Surprise round, and I get hit with a save or die effect, and die.

OR

I've fought the creature before, and my character wasn't effected by the save or die mechanic, so why would he/she be afraid of it?

If the player decides that a character should be afraid of a creature, that's fine, but don't give me a power that kills my character with no other option. My characters are not walking encylopedias of monster knowledge. Even if I has the player know what the monster can do, I will play my character accordingly.

Also, I would rather have a series of chances of failing at something (like the 4E death saves system), which would give my party members a chance to help than have 1 shot, and if I fail, I die.

I also never liked the level draining mechanic either. I understand the concept of it, that the creatures are draining your life force from you, but when you are losing levels, they take experience points from the character, thereby making it effectively that the creatures are draining experience and not life from a character, unlike losing healing surges in 4E.

Don't think I'm saying "3.x sux, and 4E roolz". I'm not. I would rather play 4E, I like the system more than the 3.x system, but I don't think that the 4E system is perfect. I just like the fact that they did away with the Save vs. Die mechanic.
 

There's even a series of choices that occurs before a save or die single roll as well. I suppose with multiple rolls, depending on what's going on, there may be ways to arrest the slide. But how many rolls is that? How many does it take to ameliorate the frustration of a single save or die roll? Or is a player, doomed by a single die or multiple dice, really going to feel different having to sit and make up a new character or wait to be raise?

I have had characters surprised by creatures (a beholder is one that comes to mind), that hit the character with an attack that required a save vs. die roll that I failed before I ever got a chance to do anything.
 

I've seen that graph posted quite a few months ago, certainly before July 2010, so I believe that July 2009 might be an accurate date for the sales figures. I don't thing that that pie chart takes into account Pathfinder Sales this year at all, one way or the other.

...

Pathfinder was released in August 2009. How could a chart which tracks 11 months of sales for the book end a month before the book was released?
 

I didn't know what "Paizo" was before Pathfinder, so perhaps I'm guilty of underestimating them too. However, I think what WotC really underestimated was the game and the fans. 3.5 is a really good game, and people really liked it, and by releasing a wildly different game that doesn't share many of its strengths with a marketing effort that really trashed 3.5 and prior editions, they alienated a significant part of their own fanbase. All of this occurred before PF; so as I see it, Paizo simply jumped on an opportunity. If they hadn't someone else would have. It's just smart business.

Well, hindsight is 20/20. Paizo's gamble looks like sheer brilliance now. But at the time that they made their decision to create Pathfinder, it was a huge risk. There was no guarantee that sufficient numbers of customers would stay away from 4E to support Pathfinder.

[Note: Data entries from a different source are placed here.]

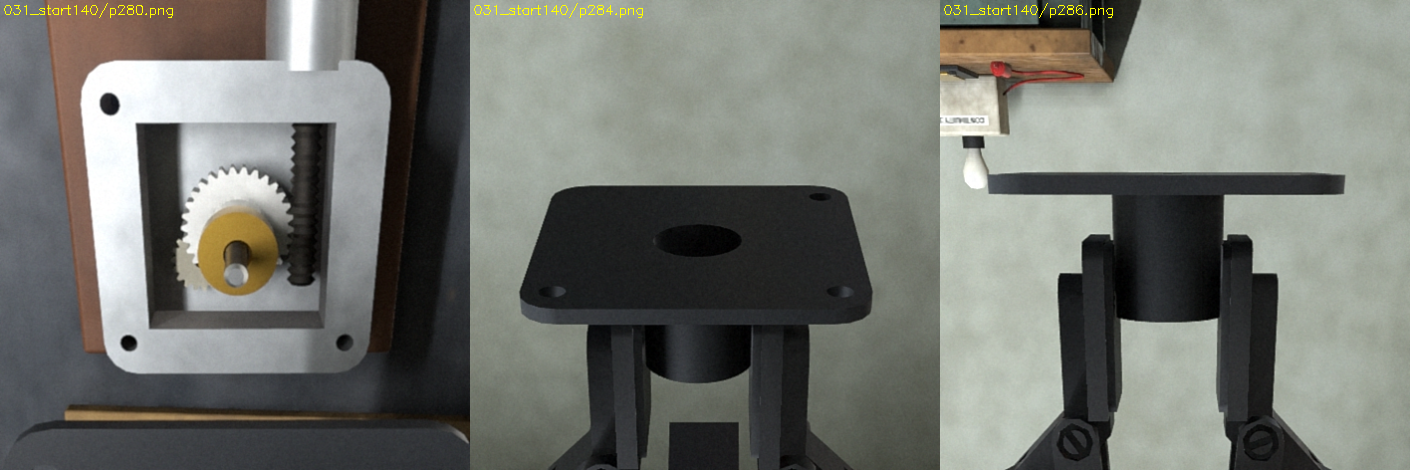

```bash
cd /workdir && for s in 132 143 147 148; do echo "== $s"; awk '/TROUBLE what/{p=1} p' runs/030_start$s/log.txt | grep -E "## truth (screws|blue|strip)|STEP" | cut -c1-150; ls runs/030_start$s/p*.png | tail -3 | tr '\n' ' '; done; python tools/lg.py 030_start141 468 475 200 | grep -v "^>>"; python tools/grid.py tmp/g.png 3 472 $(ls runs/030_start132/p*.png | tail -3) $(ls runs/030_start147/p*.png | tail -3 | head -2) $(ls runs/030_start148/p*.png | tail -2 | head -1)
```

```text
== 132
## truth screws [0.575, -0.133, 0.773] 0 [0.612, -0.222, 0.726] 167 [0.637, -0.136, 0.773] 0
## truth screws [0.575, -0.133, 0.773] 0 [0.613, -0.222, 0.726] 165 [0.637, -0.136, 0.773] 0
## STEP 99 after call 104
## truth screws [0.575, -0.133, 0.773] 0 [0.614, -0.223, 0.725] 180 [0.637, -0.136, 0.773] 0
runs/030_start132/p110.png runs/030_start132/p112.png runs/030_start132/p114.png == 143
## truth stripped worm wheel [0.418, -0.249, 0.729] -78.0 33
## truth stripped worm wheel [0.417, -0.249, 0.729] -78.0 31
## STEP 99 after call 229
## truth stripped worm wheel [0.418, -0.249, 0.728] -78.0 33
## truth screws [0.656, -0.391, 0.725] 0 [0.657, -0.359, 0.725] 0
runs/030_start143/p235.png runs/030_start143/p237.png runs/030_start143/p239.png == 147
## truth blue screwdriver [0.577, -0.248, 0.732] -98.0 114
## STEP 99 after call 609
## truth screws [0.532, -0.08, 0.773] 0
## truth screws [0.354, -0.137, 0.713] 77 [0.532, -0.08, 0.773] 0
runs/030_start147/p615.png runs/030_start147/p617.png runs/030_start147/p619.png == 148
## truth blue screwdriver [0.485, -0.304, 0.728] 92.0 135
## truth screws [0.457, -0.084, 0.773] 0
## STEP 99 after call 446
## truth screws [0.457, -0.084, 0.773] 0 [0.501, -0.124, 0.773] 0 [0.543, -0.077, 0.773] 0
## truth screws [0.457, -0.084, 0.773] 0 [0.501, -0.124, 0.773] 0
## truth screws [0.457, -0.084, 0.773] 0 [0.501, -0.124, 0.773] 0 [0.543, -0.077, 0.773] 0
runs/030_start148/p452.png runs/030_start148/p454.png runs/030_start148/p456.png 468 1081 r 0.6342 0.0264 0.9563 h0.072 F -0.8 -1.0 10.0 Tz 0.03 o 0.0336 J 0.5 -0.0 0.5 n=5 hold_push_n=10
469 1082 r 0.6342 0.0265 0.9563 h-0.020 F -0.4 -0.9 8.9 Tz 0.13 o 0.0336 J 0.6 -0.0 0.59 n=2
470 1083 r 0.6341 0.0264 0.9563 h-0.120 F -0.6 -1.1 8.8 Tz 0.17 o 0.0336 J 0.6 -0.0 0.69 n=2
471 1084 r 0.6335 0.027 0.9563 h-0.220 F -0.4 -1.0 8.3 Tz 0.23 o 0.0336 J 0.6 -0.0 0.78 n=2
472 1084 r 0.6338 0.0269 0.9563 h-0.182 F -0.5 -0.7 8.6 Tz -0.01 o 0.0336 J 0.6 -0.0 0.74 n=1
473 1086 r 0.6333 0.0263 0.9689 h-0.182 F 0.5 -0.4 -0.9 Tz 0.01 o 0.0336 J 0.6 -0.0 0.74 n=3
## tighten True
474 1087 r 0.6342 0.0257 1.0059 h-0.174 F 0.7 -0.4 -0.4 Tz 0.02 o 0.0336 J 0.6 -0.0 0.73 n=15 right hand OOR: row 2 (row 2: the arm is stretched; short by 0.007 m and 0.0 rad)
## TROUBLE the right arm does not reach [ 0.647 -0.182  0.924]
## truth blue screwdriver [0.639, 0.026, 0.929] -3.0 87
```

There was no guarantee that, out of the number of customers who didn't move to 4E, enough would be interested in the Pathfinder changes to the rules.

And there was what....a year long delay from the release of 4E to the release of Pathfinder? It was a risk that those customer who stayed away from 4E *wouldn't* end up giving in, and starting to play in the new edition.

I'm glad they made those decisions.....but I agree with those who state that Paizo's success may have surprised even Paizo. I'm sure they hoped for it......but that's a far cry from expecting it.

Banshee
 

But a bit more on topic... Given the nature of the OGL, I think that someone would have come along to sell new material to 3.5 fans if Paizo wasn't around. It's basic supply and demand. The market demanded more OGL 3.5 material and the company that decided to supply the products was Paizo--it could have been someone else if Paizo wasn't around, but for my part, I'm glad that it's Paizo. My flavor of D&D is in good hands.

Did the market demand more 3E? Wasn't that the point of the d20 glut? There was more product than demand? Hence the need to get 4E out the door?